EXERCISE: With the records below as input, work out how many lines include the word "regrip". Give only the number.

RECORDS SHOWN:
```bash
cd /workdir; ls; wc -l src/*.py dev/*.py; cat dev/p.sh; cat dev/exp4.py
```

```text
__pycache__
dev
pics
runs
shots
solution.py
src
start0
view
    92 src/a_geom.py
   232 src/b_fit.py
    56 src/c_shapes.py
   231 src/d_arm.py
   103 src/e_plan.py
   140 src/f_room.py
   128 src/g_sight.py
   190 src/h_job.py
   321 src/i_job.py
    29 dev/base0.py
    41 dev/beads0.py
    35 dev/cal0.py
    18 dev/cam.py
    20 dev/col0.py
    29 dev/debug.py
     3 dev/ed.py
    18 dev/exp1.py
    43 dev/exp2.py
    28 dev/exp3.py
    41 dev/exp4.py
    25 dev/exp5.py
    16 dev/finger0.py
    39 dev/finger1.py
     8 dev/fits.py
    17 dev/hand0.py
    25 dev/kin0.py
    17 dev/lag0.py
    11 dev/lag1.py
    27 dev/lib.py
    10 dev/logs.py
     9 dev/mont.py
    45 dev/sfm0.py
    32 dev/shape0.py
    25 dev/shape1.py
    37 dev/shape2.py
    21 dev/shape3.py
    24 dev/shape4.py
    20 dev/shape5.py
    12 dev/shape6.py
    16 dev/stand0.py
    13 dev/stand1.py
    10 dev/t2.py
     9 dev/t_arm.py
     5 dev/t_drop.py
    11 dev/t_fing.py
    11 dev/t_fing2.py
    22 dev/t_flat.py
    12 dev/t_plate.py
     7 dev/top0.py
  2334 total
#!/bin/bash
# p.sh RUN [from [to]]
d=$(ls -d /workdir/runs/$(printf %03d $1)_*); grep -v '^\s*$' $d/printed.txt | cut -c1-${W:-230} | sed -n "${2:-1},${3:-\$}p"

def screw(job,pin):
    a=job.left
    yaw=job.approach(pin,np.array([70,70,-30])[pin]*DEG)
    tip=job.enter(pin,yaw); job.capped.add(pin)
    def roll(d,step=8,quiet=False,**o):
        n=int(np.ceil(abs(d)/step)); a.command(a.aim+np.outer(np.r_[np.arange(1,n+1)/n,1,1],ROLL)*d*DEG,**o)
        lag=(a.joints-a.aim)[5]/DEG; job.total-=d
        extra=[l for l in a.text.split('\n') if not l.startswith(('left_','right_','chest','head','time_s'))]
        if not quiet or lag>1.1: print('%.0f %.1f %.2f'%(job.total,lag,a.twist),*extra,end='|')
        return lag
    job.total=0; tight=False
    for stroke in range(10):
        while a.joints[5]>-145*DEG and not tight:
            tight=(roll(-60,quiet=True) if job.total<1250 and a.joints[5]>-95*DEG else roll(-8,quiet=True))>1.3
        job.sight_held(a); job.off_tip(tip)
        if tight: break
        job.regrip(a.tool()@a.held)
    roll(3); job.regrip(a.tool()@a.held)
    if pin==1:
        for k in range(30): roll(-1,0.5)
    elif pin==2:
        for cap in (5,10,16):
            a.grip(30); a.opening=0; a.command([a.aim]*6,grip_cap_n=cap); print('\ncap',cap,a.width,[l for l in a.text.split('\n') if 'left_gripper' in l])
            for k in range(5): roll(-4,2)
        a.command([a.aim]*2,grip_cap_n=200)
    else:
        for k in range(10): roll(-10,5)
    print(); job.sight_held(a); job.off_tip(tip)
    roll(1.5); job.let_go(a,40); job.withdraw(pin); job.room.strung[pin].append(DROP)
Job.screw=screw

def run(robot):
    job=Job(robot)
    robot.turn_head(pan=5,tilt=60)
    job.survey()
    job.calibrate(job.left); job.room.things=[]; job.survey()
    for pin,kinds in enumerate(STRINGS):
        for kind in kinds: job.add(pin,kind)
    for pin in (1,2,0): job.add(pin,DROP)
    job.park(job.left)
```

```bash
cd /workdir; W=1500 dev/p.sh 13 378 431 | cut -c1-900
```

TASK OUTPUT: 2